Coal ministry aims to monetise assets worth nearly ₹55,000 cr in FY25
The Union Ministry of Coal intends to monetize assets valued at ₹54,721 crore in FY25, which is approximately 9% more than the ₹50,118 crore goal established in FY24. The Mint stated that the ministry had monetized assets worth ₹55,148 crore in the 11 months leading up to February, exceeding its FY24 objective. According to the Ministry of Coal, the estimated goal for the FY 24–25 asset monetization strategy is ₹54,721.06 crore. Asset monetization reached ₹55,148 crore in FY 2023–24 and continued through February 2024, surpassing the ₹50,118 crore NITI Aayog Target. The ministry’s main avenues for asset monetization would be through commercial mine auctions and the development of mines using the “mining developers and operators” (MDO) model.
Lawmakers in the EU pass a bill limiting methane emissions from fossil fuel imports
Legislators in the European Union have passed a bill that would restrict the amount of methane emissions on Europe’s oil and gas imports starting in 2030. This will put pressure on foreign suppliers to stop leaking the potent greenhouse gas. Methane has a much greater warming effect in the short term than carbon dioxide and is the second-leading contributor to climate change. In order to prevent catastrophic climate change, it is imperative that methane emissions be drastically reduced this decade. Moscow, Algeria, and the United States are likely to be the main gas suppliers affected by the import regulations, which would place restrictions on “methane intensity values” for companies supplying fossil fuels into the European Union starting in 2030. In addition, the European Council must now formally ratify the law before it can be published in the EU Official Journal and go into effect 20 days later.
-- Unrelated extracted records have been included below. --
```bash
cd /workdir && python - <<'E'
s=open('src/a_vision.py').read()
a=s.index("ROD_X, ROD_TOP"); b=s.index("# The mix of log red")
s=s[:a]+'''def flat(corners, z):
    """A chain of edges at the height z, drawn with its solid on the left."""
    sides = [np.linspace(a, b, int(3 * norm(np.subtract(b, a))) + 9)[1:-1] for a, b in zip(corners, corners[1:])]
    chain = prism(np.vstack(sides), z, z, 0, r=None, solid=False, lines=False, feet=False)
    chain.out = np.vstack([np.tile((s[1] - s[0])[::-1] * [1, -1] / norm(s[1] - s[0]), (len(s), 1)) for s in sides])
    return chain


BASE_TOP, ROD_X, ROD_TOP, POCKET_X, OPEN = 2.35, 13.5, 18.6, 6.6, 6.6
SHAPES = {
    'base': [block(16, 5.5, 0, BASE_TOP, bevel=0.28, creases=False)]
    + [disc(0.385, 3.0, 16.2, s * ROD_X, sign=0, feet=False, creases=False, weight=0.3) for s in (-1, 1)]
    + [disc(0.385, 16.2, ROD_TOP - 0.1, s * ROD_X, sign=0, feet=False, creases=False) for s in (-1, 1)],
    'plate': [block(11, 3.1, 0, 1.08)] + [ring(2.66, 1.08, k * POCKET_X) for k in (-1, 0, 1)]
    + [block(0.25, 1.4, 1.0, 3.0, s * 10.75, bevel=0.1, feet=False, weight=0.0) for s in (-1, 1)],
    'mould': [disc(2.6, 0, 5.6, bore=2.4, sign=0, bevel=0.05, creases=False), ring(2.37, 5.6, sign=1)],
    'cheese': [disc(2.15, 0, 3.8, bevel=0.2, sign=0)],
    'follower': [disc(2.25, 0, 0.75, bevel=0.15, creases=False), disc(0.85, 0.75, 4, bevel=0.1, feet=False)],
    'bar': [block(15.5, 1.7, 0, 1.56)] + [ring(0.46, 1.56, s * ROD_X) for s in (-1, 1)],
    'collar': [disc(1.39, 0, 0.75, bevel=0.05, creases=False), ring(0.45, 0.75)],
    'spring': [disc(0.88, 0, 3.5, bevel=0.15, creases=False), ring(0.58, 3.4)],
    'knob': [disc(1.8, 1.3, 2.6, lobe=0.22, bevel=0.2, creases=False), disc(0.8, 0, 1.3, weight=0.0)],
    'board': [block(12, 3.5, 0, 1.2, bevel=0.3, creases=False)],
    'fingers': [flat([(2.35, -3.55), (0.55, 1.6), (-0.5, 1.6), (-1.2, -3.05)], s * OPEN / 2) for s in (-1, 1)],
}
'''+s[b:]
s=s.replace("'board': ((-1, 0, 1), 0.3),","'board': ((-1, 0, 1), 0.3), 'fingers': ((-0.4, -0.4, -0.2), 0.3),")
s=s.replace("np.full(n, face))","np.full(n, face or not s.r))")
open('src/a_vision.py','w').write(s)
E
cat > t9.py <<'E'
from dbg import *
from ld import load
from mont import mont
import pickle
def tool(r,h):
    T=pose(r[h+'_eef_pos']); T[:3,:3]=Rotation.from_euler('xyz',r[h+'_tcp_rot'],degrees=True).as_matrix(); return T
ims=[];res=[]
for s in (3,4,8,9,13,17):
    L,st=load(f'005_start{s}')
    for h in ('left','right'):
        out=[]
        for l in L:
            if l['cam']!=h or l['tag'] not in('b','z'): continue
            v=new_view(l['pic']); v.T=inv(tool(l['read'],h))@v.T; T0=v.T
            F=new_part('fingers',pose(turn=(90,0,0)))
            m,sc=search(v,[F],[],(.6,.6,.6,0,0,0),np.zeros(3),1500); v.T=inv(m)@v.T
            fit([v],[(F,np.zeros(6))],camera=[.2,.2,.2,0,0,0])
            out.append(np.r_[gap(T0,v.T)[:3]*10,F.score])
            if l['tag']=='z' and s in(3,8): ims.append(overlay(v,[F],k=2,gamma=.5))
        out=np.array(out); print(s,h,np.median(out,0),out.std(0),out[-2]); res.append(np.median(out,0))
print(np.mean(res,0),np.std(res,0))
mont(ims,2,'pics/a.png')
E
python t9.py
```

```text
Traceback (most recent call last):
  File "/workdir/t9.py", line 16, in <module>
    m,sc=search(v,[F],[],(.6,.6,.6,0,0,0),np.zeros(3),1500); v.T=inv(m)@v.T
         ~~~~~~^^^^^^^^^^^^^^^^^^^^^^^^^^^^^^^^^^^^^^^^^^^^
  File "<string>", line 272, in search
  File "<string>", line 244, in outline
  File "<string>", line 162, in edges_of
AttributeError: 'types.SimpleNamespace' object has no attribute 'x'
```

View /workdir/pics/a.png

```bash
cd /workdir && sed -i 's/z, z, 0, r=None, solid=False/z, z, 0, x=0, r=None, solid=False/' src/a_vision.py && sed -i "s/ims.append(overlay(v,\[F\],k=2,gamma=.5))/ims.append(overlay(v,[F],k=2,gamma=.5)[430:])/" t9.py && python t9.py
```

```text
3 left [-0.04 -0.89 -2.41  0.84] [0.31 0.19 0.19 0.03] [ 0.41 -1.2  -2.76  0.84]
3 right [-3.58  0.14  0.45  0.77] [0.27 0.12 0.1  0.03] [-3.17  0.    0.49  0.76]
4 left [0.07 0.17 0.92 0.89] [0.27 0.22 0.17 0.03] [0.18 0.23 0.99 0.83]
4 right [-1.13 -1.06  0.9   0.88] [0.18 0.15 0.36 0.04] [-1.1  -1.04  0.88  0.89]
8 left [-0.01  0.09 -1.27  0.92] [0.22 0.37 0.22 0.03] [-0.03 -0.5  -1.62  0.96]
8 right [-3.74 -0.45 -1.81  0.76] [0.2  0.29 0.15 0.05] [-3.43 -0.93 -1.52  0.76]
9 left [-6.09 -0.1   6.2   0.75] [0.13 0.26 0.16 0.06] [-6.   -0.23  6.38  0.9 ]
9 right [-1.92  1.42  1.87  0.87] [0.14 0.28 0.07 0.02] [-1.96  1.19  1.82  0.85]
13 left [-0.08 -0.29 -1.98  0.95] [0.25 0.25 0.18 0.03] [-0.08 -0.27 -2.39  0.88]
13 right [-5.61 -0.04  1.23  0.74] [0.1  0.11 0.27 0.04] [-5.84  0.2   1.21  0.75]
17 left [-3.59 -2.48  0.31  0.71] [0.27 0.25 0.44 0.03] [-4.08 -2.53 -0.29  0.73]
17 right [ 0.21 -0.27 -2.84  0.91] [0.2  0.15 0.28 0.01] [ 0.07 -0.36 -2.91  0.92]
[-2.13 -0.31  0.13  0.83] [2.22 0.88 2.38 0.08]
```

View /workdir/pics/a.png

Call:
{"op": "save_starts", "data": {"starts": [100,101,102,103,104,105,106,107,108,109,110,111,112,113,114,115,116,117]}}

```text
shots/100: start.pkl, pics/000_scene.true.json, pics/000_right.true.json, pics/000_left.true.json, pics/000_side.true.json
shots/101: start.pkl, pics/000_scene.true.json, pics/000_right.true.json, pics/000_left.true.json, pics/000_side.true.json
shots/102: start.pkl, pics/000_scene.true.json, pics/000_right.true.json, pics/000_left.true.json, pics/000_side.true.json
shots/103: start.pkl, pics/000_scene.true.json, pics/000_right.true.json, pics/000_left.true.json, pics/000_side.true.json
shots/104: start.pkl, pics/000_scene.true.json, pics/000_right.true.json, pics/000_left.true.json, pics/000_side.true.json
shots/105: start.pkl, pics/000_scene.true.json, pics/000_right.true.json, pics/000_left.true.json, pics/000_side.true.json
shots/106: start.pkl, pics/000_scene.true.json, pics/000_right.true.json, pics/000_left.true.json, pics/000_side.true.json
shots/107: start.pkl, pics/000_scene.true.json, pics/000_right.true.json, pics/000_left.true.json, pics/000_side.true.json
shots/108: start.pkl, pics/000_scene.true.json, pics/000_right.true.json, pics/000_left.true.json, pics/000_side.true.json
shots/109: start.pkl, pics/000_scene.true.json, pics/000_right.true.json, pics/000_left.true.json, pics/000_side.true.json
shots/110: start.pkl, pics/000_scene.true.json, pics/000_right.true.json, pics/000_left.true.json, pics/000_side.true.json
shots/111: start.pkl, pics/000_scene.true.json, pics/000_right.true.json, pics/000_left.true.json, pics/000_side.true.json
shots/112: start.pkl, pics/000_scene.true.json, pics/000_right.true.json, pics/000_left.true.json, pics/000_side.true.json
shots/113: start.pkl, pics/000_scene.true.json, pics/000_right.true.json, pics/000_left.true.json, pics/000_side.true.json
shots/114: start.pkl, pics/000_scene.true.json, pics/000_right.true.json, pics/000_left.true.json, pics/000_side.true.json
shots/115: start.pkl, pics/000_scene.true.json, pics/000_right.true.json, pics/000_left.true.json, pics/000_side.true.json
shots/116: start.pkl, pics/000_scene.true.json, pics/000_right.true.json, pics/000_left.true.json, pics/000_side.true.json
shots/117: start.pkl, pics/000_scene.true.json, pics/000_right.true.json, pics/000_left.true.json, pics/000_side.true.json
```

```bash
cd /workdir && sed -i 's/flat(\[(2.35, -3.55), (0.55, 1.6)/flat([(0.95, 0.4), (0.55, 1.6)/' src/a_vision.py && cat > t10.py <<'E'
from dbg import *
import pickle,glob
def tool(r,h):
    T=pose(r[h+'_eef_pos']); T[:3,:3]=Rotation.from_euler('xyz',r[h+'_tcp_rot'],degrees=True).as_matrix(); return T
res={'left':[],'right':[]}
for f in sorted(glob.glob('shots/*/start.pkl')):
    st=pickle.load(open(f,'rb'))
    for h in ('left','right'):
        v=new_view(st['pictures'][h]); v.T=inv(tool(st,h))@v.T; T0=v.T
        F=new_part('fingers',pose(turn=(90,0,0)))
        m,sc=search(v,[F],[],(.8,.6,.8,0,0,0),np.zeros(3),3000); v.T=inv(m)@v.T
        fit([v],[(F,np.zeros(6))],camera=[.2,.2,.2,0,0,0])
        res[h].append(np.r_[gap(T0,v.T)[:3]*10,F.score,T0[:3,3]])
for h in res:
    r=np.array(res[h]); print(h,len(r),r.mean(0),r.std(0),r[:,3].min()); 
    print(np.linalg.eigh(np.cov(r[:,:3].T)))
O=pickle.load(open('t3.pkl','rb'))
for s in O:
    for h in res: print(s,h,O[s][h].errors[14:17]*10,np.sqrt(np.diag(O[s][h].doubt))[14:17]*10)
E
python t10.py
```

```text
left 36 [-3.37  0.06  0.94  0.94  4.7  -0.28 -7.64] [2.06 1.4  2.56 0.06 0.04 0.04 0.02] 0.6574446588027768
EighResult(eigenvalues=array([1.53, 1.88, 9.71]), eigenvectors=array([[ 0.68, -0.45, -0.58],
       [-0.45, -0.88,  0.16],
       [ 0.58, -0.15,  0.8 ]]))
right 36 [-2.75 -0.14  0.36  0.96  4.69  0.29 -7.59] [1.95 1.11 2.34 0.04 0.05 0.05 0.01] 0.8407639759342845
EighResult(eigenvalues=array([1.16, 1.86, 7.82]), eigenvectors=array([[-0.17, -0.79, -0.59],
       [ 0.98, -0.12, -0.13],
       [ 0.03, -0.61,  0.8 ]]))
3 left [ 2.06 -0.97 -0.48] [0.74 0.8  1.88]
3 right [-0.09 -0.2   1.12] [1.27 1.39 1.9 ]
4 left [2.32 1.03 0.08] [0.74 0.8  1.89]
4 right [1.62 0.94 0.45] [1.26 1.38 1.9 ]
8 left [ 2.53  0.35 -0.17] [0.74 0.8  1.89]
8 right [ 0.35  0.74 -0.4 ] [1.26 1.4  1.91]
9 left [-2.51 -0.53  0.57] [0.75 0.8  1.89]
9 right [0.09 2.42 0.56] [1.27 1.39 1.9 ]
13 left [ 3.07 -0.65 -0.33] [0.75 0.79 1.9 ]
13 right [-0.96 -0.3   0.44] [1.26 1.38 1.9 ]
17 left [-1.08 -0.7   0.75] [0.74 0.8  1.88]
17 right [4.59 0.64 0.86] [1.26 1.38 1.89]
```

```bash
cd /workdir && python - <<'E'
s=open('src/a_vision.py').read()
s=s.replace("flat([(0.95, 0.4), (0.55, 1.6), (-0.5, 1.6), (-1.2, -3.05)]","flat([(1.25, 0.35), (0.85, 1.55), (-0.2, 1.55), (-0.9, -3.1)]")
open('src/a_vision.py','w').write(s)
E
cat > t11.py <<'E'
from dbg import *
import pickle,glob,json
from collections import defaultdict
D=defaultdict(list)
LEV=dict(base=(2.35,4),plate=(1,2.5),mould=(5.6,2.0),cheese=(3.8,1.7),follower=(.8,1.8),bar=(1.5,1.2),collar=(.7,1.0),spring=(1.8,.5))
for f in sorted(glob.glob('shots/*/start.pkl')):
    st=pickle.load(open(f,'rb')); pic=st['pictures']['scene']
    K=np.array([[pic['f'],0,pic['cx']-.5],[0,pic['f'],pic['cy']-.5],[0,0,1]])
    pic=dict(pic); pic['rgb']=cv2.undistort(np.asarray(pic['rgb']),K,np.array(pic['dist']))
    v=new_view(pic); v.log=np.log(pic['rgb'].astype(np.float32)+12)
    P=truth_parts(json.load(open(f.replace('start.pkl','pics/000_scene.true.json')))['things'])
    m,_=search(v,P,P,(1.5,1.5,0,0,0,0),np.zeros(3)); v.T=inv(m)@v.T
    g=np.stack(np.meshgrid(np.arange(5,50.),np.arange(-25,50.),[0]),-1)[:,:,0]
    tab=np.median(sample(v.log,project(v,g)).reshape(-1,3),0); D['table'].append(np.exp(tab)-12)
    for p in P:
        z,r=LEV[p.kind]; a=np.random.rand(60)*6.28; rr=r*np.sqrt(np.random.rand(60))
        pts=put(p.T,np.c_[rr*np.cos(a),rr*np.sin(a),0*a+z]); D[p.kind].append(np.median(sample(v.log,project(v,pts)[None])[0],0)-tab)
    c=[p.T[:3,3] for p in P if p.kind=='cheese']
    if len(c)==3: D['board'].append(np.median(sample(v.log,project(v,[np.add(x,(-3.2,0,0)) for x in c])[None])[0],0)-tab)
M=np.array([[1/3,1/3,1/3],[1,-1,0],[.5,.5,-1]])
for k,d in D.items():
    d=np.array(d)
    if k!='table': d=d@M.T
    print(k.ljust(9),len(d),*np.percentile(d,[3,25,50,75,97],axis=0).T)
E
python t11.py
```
Global coal power increased by 2% last year, the most since 2016
According to research published by the U.S.-based Global Energy Monitor, the world’s coal-fired power capacity grew 2% last year, its highest annual increase since 2016. This growth was primarily due to new construction in China and delays in decommissioning in other countries. Nearly 70 gigawatts (GW) of new coal power capacity were put into service globally last year, including 47.4 GW in China, despite record additions from renewable energy sources. According to the report, coal-fired capacity outside of China increased for the first time since 2019, while only 21.1 GW of capacity was shut down globally. Thirty-five countries have grown their coal-fired power capacity after the Paris Agreement was signed in 2015, while 25 have decreased it.However, an additional 578 GW of coal capacity is now being developed, with 408 GW in China alone, which is sufficient to power all of India.